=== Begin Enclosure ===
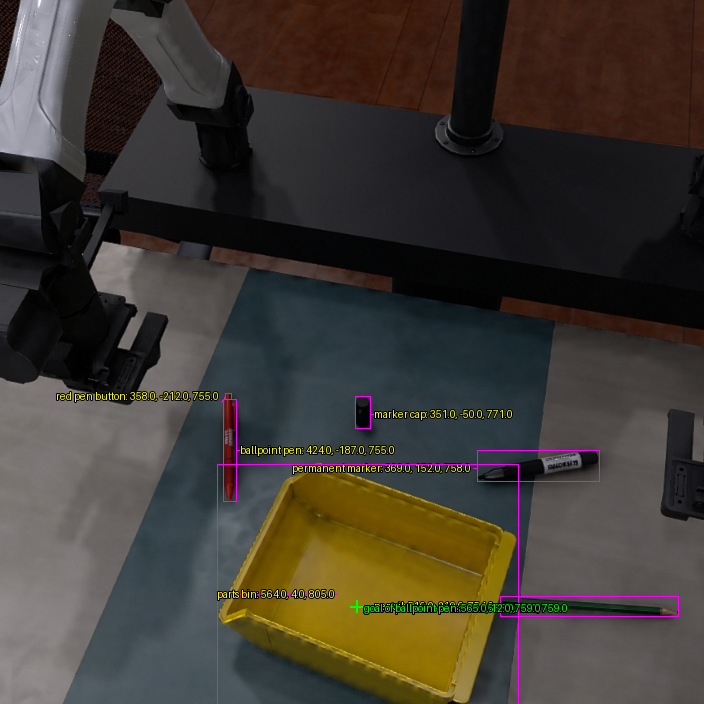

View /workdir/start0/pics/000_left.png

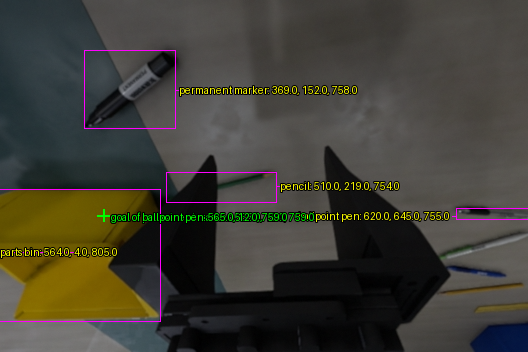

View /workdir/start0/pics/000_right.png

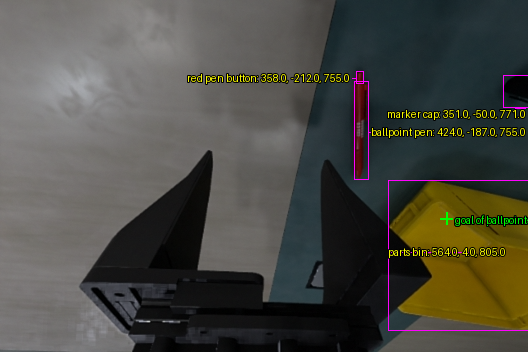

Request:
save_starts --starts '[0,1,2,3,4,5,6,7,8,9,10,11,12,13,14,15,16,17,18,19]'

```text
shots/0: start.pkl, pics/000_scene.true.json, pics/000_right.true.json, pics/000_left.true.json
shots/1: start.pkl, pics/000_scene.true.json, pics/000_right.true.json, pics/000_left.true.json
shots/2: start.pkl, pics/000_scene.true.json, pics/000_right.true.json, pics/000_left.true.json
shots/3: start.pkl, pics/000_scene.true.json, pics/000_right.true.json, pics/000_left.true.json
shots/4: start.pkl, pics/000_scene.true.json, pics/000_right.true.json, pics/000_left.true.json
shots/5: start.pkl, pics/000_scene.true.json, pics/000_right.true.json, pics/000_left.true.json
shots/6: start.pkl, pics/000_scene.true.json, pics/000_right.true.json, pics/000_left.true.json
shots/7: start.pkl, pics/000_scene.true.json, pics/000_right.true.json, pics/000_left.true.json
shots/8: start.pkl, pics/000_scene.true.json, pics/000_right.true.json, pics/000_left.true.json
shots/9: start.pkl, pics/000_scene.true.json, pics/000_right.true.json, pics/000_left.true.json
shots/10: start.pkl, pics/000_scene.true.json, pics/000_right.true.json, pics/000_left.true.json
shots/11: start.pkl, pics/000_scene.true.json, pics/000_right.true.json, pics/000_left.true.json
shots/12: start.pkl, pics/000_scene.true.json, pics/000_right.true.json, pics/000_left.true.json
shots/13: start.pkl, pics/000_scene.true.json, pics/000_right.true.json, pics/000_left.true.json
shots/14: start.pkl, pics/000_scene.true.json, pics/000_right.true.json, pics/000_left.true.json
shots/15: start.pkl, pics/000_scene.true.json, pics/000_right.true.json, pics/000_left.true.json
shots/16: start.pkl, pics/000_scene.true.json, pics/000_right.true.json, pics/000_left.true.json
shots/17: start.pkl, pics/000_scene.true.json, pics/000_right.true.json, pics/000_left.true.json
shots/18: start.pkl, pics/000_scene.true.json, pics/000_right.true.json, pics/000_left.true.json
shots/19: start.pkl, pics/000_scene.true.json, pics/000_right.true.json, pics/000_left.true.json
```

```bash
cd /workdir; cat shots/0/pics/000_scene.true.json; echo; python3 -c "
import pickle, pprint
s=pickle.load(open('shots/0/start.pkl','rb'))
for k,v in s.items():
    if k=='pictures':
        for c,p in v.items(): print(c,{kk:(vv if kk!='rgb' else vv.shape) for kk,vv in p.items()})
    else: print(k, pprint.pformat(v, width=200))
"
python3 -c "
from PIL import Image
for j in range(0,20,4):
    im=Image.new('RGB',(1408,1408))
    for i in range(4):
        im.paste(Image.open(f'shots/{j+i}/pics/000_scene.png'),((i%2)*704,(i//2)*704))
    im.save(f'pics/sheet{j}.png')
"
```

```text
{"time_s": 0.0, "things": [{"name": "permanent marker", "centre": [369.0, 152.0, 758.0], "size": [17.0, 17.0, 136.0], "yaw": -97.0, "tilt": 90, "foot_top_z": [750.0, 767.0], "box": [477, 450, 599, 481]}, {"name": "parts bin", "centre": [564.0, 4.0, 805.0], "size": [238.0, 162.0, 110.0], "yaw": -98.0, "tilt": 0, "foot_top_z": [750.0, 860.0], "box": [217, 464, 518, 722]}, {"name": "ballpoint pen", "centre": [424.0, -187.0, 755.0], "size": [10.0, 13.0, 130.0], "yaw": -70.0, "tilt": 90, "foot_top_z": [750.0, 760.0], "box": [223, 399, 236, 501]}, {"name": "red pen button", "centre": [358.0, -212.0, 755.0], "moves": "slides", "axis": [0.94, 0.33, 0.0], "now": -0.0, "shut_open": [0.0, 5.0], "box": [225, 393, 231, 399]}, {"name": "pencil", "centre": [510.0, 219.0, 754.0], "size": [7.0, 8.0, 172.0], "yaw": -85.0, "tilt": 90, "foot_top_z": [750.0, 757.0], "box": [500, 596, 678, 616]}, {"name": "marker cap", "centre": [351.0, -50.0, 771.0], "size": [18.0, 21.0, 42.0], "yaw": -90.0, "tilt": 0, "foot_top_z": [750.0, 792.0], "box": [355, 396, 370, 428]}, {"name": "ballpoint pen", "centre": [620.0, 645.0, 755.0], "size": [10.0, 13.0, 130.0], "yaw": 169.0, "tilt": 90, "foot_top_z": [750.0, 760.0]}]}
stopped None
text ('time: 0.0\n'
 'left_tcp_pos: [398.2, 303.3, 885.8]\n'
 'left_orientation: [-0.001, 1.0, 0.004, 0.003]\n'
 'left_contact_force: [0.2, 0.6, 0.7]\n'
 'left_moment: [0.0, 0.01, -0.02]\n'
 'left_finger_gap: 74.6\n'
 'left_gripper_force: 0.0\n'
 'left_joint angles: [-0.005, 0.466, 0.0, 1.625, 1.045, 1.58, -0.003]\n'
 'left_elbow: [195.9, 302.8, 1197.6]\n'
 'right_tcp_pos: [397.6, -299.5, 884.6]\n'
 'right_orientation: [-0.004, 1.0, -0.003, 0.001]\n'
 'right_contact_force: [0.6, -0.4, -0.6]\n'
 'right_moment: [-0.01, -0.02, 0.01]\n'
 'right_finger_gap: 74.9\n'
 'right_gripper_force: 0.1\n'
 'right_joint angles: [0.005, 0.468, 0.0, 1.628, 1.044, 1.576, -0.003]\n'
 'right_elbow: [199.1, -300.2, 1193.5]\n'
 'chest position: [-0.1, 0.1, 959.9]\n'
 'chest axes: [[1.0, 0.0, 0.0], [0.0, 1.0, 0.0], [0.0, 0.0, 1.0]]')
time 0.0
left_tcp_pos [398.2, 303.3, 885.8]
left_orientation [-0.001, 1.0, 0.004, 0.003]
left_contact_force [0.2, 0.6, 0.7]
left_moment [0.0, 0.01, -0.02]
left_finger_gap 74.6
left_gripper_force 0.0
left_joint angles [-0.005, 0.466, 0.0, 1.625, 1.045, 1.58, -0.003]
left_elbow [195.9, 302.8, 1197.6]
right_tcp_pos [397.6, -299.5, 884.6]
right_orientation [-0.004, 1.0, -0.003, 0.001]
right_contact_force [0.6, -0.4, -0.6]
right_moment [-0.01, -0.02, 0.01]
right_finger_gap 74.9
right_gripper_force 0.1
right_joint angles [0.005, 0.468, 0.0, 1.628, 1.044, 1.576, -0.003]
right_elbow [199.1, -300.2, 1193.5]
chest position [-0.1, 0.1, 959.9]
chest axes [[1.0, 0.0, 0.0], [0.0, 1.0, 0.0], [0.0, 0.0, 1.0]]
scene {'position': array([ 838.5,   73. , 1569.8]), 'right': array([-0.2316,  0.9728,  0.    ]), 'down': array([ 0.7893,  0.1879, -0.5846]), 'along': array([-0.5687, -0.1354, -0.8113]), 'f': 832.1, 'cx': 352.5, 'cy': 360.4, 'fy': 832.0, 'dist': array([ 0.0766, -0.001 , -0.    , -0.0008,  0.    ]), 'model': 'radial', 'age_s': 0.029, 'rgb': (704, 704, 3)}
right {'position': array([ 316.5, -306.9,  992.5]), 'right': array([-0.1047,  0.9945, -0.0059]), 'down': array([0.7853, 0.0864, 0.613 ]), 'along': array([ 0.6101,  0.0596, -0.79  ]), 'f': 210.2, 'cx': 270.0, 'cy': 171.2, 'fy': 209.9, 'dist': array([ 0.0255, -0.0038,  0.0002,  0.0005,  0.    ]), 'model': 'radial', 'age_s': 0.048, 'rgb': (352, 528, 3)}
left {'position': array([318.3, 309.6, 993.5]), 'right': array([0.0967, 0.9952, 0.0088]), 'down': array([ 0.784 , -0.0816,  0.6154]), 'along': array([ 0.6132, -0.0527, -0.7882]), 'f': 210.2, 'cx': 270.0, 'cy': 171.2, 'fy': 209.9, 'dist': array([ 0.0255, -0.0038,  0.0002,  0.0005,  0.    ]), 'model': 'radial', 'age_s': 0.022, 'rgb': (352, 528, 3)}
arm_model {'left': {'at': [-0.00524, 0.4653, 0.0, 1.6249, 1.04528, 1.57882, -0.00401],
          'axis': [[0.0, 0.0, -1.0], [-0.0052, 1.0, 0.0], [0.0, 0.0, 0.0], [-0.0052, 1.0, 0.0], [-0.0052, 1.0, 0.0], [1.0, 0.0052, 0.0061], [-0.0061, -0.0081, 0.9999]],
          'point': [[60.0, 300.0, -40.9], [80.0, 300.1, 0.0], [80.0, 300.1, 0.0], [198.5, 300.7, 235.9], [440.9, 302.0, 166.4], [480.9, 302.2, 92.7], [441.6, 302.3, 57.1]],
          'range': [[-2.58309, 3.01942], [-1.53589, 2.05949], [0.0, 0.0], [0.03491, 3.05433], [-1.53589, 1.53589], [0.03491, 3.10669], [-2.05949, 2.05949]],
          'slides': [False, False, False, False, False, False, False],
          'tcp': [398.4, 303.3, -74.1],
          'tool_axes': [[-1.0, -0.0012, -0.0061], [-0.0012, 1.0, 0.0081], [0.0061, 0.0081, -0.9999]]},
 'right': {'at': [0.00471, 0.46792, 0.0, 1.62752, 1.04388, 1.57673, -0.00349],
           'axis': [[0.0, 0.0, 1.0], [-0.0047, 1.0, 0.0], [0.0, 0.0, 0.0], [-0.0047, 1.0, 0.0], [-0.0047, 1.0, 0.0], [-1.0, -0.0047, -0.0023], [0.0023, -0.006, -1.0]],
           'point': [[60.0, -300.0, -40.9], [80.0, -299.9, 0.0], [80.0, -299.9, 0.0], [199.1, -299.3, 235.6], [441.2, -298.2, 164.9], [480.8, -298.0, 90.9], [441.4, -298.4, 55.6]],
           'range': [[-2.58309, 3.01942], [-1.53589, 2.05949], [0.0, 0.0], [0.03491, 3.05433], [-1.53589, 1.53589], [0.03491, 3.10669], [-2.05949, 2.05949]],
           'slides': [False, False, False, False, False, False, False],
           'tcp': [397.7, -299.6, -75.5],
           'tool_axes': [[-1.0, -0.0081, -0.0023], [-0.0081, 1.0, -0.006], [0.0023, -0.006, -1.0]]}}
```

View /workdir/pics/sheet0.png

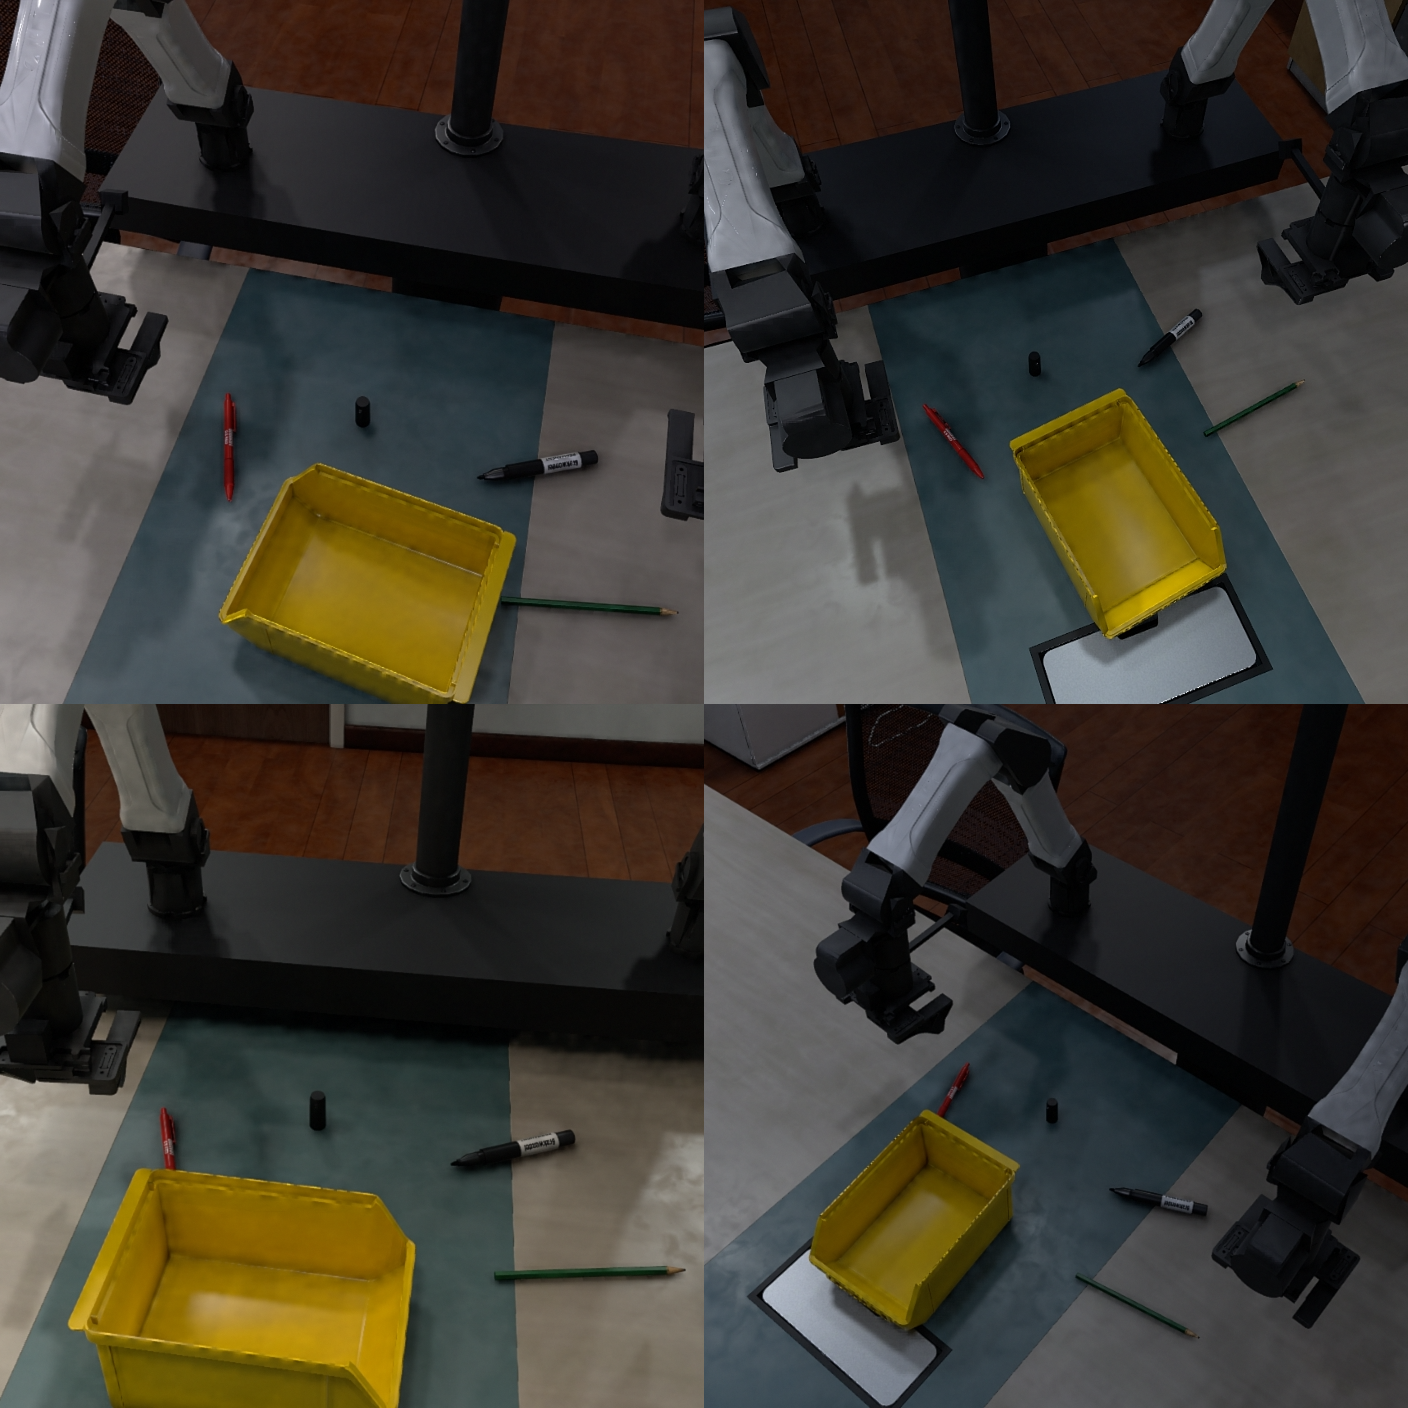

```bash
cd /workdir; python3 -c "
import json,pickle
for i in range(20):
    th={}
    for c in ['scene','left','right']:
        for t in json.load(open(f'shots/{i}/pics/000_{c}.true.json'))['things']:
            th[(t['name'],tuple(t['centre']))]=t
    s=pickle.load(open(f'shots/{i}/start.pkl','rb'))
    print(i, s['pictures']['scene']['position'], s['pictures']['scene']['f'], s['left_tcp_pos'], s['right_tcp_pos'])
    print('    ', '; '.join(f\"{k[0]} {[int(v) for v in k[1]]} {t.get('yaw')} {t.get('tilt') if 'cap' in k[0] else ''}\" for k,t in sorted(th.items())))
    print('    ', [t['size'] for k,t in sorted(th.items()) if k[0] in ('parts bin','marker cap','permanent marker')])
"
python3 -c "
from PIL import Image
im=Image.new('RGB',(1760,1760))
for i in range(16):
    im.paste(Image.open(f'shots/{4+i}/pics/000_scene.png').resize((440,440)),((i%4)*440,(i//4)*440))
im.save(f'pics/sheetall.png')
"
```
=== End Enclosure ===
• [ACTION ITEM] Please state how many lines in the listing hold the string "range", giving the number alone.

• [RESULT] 6